Inelastic effects on the transport properties of alkanethiols
Yu-Chang Chen, Michael Zwolak, Massimiliano Di Ventra

TL;DR
This study uses first-principles methods to analyze how inelastic effects and local heating influence electron transport in alkanethiols, revealing length-dependent temperature behaviors and odd-even effects in scattering profiles.
Contribution
It introduces a detailed first-principles analysis of inelastic scattering and local heating in alkanethiols, highlighting the impact of heat dissipation and molecular structure on transport properties.
Findings
Local temperature is insensitive to length without heat dissipation.
Temperature decreases with length when heat dissipation is considered.
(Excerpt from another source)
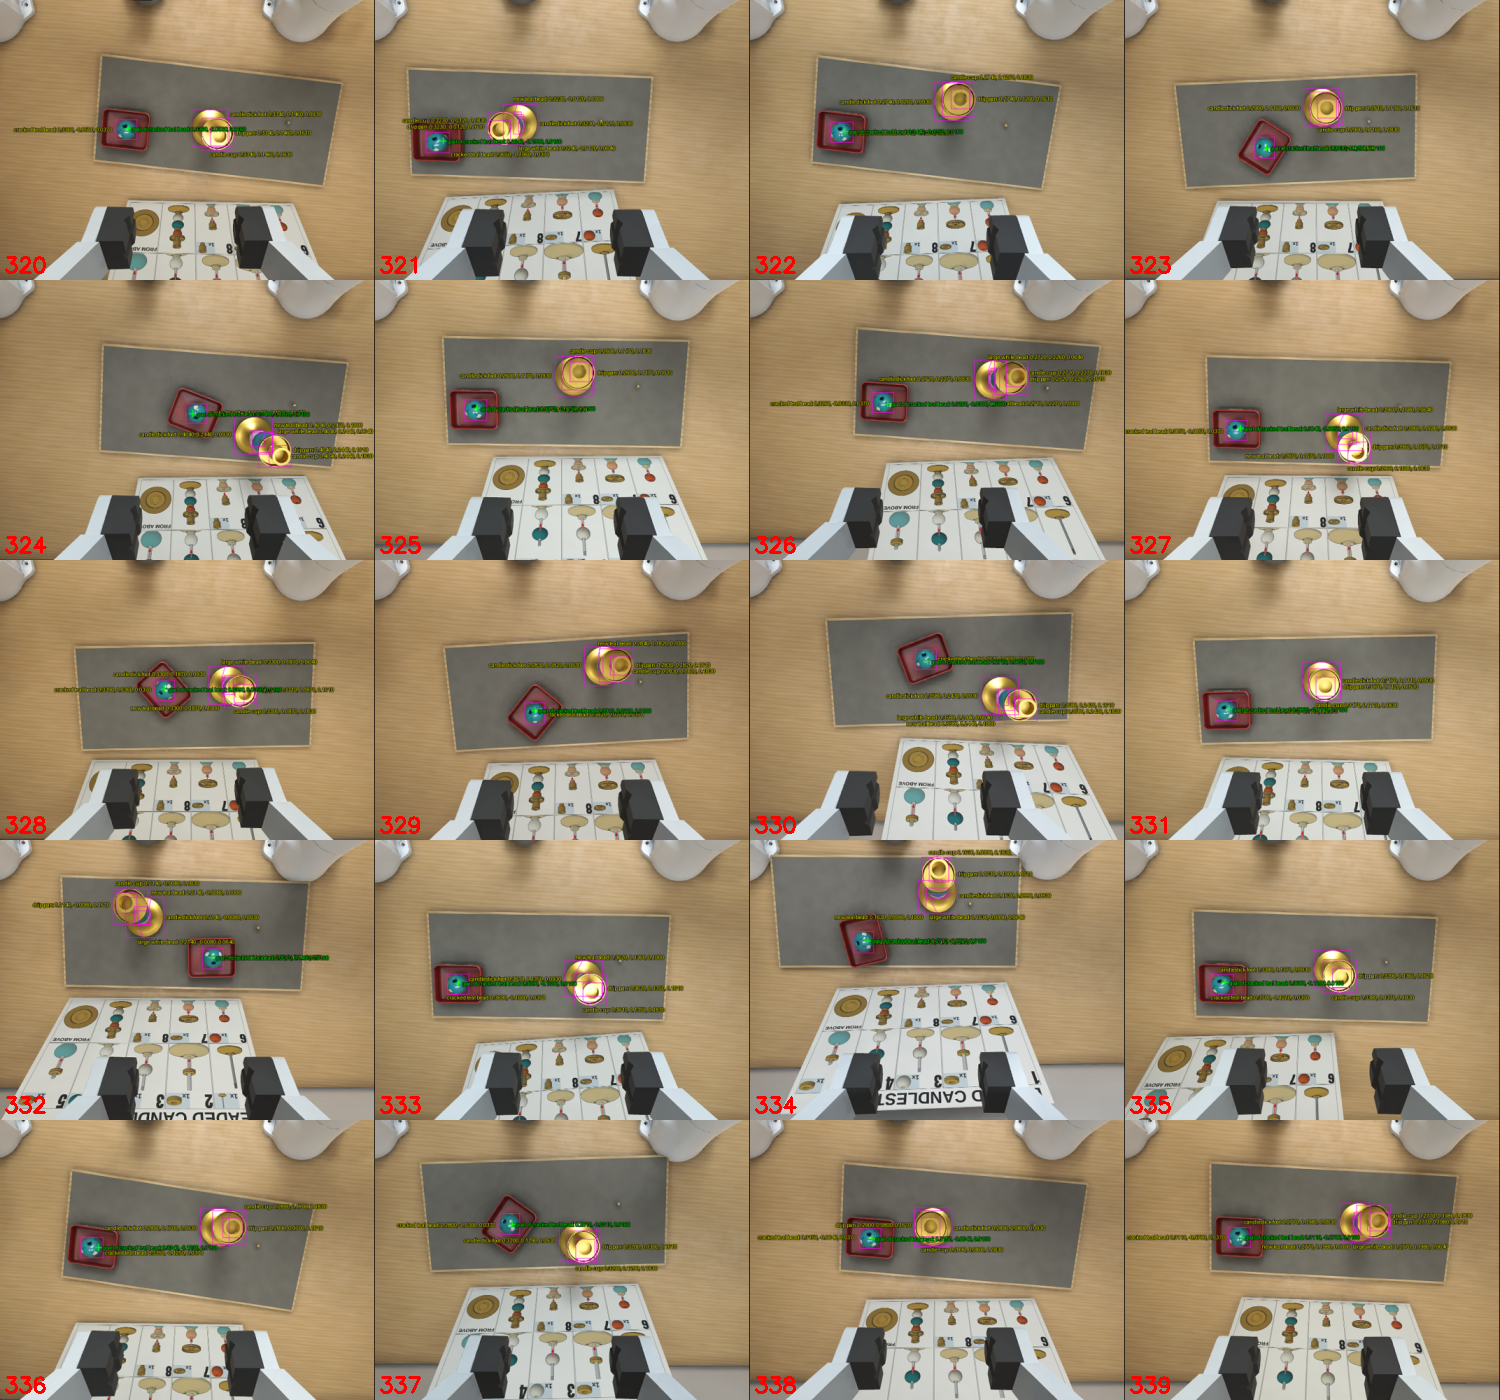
Odd-even effect in inelastic scattering profiles matches experimental observations.
Abstract
Using first-principles approaches we investigate local heating and the inelastic contribution to the current for various alkanethiols sandwiched between metal electrodes. In the absence of good heat dissipation into the bulk electrodes, we find that the local temperature of the alkanethiols is relatively insensitive to their length. This is due to the rates of heating and cooling processes scaling similarly with length. On the other hand, when considering heat dissipation into the bulk electrodes, the local temperature of alkanethiols decreases as their length increases. We also find that the inelastic scattering profile displays an odd-even effect with length which compares well with experimental results. This effect is due to the alternating direction of the CH3 group motion with respect to current flow with increasing C atoms in the chain, and is very sensitive to the structure of…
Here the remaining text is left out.